Thanks to its natural complexity and functionality, decellularized extracellular matrix (dECM) serves as an excellent foundation for creating highly cell-compatible bioinks and bioresins. This enables the bioprinted cells to thrive in an environment that closely mimics their native ECM composition and offers customizable biomechanical properties. To formulate dECM bioinks and bioresins, one must first pulverize and/or solubilize the dECM into non-crosslinked fragments, which can then be chemically modified as needed. In bioprinting, the solubilized dECM-derived material is typically deposited and/or crosslinked in a layer-by-layer fashion to build 3D hydrogel structures. Since the introduction of the first liver-derived dECM-based bioinks, a wide variety of decellularized tissue have been employed in bioprinting, including kidney, heart, cartilage, and adipose tissue among others. This review aims to summarize the critical steps involved in tissue-derived dECM bioprinting, starting from the decellularization of the ECM to the standardized formulation of bioinks and bioresins, ultimately leading to the reproducible bioprinting of tissue constructs. Notably, this discussion also covers photocrosslinkable dECM bioresins, which are particularly attractive due to their ability to provide precise spatiotemporal control over the gelation in bioprinting. Both in extrusion printing and vat photopolymerization, there is a need for more standardized protocols to fully harness the unique properties of dECM-derived materials. In addition to mammalian tissues, the most recent bioprinting approaches involve the use of microbial extracellular polymeric substances in bioprinting of bacteria. This presents similar challenges as those encountered in mammalian cell printing and represents a fascinating frontier in bioprinting technology.
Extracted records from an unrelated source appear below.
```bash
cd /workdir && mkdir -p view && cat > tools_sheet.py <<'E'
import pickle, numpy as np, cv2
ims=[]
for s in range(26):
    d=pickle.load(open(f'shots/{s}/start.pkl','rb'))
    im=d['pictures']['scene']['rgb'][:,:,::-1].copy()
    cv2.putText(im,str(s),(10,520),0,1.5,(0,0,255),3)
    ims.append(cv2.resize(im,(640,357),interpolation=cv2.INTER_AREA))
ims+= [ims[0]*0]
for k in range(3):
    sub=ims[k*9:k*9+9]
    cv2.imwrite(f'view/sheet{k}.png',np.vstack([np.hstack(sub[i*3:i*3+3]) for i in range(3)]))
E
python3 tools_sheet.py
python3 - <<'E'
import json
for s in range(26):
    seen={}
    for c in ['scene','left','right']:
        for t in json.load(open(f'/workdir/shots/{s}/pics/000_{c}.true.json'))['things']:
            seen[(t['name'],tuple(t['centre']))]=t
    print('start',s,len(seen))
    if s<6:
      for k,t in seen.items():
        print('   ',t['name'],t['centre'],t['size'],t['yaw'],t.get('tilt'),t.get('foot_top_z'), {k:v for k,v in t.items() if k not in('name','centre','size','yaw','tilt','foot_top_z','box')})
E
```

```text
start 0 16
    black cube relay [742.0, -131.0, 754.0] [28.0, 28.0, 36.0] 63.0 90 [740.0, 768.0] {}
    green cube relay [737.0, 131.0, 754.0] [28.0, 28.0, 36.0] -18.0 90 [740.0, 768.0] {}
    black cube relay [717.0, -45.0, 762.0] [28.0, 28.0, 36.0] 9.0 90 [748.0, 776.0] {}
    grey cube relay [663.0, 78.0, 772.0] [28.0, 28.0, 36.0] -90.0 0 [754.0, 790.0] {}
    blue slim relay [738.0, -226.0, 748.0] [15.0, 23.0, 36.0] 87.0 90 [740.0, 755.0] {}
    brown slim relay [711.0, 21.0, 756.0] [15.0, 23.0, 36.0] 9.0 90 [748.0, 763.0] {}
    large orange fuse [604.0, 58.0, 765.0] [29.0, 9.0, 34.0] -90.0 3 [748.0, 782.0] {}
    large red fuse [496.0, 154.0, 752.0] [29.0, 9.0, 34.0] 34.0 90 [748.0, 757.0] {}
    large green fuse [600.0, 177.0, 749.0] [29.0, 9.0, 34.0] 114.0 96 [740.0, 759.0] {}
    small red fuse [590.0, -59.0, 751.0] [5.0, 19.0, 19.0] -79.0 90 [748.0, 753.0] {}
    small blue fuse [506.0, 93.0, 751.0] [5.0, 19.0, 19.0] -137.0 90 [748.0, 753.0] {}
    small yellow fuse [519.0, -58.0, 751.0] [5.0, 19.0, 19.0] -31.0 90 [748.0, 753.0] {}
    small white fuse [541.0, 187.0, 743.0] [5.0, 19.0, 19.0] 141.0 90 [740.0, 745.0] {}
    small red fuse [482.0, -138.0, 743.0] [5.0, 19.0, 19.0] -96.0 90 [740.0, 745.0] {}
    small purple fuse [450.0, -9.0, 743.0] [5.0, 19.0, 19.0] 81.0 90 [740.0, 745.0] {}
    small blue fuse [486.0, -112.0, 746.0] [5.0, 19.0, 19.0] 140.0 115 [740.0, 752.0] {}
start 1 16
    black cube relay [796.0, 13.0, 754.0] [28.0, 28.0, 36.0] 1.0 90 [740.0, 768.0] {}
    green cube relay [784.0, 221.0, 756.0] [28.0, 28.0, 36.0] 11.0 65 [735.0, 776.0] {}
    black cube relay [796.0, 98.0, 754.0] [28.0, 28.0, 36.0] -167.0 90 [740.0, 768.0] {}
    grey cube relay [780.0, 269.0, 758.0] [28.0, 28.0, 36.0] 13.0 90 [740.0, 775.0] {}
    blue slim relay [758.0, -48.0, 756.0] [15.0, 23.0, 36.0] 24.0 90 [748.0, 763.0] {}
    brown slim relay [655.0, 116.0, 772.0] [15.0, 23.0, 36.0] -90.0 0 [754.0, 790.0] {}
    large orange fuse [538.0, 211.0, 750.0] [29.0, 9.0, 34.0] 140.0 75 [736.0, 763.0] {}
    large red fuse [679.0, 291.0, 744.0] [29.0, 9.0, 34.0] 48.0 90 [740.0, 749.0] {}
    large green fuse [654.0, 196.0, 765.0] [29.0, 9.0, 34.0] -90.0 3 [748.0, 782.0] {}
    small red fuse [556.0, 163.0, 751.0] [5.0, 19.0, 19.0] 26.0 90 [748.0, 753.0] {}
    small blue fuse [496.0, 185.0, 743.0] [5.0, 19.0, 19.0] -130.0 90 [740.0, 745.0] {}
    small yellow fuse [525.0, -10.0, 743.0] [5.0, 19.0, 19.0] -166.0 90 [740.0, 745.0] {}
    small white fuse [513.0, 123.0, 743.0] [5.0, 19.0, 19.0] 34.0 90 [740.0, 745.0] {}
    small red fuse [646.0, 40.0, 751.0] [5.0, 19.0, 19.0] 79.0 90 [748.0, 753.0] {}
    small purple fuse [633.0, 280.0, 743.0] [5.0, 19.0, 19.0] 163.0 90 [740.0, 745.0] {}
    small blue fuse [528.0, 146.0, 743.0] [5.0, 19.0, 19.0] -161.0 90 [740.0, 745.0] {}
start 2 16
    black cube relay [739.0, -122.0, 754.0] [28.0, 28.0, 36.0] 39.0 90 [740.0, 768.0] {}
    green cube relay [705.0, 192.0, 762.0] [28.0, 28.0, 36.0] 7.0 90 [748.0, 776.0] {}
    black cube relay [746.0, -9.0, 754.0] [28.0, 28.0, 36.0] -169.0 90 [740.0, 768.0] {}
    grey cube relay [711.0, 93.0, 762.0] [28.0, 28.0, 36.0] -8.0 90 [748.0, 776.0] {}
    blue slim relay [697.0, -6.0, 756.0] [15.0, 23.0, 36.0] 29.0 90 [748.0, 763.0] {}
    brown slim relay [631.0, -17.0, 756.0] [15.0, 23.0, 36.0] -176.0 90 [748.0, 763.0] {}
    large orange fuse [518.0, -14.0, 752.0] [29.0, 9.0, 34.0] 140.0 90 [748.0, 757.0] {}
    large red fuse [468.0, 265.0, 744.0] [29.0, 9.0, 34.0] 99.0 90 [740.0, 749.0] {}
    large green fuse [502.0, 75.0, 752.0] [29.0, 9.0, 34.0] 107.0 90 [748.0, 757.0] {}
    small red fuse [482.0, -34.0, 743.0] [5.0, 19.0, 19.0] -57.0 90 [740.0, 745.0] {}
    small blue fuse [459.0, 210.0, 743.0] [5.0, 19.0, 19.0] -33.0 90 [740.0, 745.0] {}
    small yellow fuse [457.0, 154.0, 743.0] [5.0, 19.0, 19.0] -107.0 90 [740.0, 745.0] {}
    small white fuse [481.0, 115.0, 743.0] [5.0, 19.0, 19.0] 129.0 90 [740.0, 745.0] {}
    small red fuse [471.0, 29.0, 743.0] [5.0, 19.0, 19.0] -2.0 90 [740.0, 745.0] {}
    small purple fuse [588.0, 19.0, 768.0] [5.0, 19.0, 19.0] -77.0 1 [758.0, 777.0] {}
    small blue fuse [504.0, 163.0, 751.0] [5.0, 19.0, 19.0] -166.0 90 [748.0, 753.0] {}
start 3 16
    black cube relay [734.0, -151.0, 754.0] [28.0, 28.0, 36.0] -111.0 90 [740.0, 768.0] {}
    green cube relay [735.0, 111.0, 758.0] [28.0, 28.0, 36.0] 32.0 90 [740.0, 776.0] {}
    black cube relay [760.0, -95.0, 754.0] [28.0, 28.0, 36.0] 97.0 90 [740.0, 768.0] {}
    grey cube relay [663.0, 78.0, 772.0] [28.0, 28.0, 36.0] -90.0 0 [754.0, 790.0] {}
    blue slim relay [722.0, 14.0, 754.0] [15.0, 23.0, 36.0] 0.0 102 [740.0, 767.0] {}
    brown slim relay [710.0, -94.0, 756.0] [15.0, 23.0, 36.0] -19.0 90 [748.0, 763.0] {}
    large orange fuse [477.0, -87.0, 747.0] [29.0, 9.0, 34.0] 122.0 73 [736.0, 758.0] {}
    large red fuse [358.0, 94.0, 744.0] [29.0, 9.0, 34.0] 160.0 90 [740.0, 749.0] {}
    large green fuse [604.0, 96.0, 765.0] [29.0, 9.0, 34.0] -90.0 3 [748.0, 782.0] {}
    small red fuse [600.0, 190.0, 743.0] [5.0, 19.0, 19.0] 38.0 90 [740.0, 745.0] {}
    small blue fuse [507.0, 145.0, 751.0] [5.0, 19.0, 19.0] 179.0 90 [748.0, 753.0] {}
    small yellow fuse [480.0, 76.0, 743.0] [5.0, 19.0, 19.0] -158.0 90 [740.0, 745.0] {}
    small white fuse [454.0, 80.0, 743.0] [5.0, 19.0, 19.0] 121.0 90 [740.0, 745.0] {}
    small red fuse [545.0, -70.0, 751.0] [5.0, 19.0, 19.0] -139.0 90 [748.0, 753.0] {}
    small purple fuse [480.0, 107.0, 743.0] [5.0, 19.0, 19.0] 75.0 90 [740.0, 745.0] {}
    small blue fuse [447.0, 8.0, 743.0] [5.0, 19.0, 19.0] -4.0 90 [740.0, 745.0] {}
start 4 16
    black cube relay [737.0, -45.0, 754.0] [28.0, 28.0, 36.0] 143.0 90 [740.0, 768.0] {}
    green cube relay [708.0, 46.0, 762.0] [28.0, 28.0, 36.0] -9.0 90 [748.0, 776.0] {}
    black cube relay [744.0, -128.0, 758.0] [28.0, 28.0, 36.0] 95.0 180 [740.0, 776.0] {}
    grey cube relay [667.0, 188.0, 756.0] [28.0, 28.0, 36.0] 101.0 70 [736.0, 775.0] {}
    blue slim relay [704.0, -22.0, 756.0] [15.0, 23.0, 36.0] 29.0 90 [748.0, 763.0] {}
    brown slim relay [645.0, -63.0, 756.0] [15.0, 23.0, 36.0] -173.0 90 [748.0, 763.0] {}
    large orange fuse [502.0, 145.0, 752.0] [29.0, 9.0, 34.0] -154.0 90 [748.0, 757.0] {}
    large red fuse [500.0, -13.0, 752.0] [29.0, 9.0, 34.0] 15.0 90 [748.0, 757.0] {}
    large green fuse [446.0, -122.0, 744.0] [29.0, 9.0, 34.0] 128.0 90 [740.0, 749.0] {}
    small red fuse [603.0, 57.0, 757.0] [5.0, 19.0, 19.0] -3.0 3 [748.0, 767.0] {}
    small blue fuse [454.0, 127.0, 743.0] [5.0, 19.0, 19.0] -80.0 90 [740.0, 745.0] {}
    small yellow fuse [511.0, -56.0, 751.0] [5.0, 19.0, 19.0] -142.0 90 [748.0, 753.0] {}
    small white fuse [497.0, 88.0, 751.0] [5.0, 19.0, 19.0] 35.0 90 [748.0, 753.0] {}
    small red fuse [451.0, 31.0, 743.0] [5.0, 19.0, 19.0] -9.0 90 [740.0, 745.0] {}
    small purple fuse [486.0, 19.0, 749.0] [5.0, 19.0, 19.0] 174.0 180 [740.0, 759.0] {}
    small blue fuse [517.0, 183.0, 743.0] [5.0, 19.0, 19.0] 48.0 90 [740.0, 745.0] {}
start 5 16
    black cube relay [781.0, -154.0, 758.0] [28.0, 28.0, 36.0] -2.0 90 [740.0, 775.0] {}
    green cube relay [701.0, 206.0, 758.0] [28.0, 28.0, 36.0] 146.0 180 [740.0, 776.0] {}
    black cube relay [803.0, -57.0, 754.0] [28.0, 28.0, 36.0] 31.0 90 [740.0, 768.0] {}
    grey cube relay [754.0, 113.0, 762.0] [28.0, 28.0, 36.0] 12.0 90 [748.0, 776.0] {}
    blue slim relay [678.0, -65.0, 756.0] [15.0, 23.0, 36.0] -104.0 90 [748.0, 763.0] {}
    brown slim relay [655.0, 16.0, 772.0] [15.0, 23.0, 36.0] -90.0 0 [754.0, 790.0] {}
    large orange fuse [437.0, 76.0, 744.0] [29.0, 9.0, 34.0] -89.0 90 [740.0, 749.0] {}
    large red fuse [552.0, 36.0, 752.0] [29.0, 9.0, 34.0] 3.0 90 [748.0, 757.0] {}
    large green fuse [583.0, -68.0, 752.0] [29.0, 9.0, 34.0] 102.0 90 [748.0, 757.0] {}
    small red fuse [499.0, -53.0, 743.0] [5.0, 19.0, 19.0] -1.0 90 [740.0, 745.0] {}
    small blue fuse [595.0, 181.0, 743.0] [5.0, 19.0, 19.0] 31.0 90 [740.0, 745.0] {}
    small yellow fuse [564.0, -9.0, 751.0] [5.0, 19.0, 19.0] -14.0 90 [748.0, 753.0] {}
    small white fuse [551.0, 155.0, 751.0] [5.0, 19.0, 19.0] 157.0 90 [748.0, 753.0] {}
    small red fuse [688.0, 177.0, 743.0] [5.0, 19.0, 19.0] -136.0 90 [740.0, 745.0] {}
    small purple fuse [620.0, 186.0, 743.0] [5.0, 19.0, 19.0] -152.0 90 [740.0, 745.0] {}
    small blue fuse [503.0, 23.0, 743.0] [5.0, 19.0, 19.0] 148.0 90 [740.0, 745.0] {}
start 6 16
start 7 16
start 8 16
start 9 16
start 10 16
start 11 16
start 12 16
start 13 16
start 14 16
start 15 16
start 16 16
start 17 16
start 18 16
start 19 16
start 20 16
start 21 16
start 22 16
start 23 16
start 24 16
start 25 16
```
基于脱细胞细胞外基质衍生的生物墨水和生物树脂的组织和物种特异性3D生物打印的兴起
由于其天然的复杂性和功能性,脱细胞细胞外基质(dECM)是创造高度细胞相容性的生物墨水和生物树脂的良好基础。这使得生物打印的细胞能够在接近模拟其天然ECM组成的环境中茁壮成长,并提供可定制的生物力学特性。为了制备dECM生物墨水和生物树脂,必须首先将dECM粉碎和/或溶解成非交联碎片,然后根据需要对其进行化学修饰。在生物打印中,溶解的decm衍生材料通常以一层接一层的方式沉积和/或交联,以构建3D水凝胶结构。自从第一个肝脏来源的基于decm的生物墨水问世以来,各种各样的脱细胞组织已经被用于生物打印,包括肾脏、心脏、软骨和脂肪组织等。本综述旨在总结组织源性dECM生物打印的关键步骤,从ECM的脱细胞到生物墨水和生物树脂的标准化配方,最终导致组织结构的可复制生物打印。值得注意的是,本讨论还涵盖了光交联的dECM生物树脂,由于它们能够在生物打印中提供对凝胶化的精确时空控制,因此特别有吸引力。无论是挤压印刷还是还原光聚合,都需要更标准化的协议来充分利用decm衍生材料的独特性能。除了哺乳动物组织外,最近的生物打印方法还包括在细菌生物打印中使用微生物细胞外聚合物物质。这提出了与哺乳动物细胞打印遇到的类似挑战,代表了生物打印技术的一个迷人的前沿。
本文章由计算机程序翻译,如有差异,请以英文原文为准。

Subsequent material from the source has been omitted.